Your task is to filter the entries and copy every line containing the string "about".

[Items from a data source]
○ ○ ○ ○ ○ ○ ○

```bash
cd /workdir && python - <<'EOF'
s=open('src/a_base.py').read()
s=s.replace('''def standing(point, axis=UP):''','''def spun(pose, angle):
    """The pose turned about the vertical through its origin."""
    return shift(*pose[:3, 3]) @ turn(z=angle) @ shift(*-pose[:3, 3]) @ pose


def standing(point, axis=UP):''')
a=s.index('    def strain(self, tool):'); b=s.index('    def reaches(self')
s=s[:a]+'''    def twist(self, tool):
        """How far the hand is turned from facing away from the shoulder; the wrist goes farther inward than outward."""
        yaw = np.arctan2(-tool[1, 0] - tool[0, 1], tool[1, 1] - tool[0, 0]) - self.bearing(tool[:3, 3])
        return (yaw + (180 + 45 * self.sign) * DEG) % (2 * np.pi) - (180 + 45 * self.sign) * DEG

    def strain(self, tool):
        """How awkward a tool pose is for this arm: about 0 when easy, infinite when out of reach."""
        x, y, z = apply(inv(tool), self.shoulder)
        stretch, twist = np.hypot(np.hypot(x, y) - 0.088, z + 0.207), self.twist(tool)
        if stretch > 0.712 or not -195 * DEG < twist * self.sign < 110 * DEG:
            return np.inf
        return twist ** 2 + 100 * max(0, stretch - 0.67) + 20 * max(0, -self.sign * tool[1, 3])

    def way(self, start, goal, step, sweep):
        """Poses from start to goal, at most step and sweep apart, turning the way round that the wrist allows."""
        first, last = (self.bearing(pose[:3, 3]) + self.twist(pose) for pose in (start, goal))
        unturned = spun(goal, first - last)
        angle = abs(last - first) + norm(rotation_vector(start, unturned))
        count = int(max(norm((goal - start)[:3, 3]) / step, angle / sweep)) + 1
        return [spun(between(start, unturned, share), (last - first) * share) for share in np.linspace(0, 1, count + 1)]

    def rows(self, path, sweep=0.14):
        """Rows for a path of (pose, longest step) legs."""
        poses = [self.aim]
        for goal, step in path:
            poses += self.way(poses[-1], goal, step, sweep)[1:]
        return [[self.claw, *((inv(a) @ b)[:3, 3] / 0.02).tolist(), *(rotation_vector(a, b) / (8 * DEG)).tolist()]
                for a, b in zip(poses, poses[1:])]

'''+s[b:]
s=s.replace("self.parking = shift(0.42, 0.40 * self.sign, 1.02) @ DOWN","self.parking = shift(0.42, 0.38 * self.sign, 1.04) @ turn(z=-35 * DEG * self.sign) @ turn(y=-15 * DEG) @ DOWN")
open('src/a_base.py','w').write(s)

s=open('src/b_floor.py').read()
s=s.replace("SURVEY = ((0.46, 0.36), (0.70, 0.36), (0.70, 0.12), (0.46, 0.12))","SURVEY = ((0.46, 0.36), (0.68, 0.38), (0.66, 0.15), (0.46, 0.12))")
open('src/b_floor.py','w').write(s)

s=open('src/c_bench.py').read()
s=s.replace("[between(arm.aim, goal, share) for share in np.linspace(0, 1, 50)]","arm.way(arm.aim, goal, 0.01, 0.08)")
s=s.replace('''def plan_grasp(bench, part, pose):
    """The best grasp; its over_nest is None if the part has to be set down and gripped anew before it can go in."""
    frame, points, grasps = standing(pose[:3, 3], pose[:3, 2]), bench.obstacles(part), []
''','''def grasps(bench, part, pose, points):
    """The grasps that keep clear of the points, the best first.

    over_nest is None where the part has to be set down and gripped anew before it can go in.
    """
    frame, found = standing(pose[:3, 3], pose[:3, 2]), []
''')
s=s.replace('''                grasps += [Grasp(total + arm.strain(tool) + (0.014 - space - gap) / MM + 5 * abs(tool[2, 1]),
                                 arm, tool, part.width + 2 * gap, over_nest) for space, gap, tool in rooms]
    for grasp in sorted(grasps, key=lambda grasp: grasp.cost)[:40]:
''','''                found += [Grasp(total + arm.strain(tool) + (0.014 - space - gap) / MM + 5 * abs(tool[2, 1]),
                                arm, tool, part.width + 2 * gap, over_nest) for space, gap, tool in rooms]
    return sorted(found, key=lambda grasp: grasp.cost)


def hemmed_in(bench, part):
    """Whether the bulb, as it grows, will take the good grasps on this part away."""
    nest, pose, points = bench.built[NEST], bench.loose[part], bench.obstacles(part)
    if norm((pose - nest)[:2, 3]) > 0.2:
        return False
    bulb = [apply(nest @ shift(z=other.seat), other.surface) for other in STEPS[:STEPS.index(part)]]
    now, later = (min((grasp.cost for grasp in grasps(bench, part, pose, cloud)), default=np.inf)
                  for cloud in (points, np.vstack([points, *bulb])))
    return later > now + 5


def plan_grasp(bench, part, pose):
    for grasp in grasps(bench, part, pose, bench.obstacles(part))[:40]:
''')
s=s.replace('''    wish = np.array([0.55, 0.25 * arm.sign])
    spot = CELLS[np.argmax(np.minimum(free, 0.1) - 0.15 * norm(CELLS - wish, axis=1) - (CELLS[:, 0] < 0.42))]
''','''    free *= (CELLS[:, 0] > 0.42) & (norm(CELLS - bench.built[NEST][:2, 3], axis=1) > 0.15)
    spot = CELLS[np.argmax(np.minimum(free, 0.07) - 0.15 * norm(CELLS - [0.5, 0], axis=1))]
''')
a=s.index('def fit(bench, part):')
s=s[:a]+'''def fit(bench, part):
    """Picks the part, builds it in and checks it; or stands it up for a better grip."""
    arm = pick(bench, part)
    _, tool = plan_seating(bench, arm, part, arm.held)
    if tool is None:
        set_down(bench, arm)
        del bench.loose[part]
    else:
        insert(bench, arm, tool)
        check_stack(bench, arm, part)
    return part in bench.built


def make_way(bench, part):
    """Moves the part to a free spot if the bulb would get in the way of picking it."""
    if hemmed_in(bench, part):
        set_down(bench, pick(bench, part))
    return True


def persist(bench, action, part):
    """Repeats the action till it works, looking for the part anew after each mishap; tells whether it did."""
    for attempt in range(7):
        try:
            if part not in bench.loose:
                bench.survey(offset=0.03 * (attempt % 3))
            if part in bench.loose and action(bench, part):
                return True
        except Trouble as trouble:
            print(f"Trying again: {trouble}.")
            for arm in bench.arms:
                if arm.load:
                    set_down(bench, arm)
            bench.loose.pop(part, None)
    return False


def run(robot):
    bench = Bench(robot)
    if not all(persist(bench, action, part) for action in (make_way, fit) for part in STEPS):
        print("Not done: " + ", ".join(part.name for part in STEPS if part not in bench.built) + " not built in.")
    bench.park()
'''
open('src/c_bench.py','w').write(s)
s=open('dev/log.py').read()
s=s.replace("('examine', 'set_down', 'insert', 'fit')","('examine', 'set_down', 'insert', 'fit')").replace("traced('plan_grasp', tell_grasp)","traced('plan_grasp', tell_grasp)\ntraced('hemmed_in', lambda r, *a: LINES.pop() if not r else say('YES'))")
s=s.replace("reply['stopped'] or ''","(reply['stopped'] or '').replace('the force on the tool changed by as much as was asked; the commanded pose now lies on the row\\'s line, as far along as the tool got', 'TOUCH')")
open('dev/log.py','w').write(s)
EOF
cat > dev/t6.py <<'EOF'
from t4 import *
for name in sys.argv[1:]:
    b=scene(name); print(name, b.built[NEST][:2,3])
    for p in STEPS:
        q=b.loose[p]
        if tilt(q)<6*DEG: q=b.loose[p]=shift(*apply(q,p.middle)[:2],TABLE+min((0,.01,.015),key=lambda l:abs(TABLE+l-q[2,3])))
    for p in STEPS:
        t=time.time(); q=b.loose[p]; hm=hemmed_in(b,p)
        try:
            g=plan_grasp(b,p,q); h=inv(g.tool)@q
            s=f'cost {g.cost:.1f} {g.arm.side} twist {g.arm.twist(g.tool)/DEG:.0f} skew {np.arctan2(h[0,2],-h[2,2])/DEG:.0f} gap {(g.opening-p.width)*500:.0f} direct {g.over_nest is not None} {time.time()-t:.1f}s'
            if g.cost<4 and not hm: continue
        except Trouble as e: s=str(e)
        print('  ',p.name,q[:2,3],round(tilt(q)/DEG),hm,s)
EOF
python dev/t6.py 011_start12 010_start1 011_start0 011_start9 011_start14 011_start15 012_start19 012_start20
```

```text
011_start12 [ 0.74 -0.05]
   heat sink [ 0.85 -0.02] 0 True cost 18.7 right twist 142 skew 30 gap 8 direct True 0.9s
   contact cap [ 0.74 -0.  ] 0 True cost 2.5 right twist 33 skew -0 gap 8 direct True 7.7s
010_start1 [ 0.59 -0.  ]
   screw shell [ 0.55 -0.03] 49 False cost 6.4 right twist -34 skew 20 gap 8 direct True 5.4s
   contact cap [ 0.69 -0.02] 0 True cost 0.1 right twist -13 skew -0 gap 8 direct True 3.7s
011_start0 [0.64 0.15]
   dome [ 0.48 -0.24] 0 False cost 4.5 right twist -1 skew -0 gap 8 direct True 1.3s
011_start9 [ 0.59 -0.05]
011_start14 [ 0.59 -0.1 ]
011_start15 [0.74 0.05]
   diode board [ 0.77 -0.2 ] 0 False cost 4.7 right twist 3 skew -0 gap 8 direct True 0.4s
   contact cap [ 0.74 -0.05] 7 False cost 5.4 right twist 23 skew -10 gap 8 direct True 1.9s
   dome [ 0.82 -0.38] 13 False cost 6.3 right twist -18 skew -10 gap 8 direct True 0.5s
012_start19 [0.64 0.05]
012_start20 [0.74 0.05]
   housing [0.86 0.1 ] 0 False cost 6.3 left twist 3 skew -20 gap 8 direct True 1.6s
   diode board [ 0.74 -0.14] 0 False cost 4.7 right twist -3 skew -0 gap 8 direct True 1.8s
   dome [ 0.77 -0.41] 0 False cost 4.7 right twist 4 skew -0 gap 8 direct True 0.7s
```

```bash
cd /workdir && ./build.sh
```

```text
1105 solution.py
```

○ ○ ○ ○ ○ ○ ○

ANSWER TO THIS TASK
    """The pose turned about the vertical through its origin."""
        """How awkward a tool pose is for this arm: about 0 when easy, infinite when out of reach."""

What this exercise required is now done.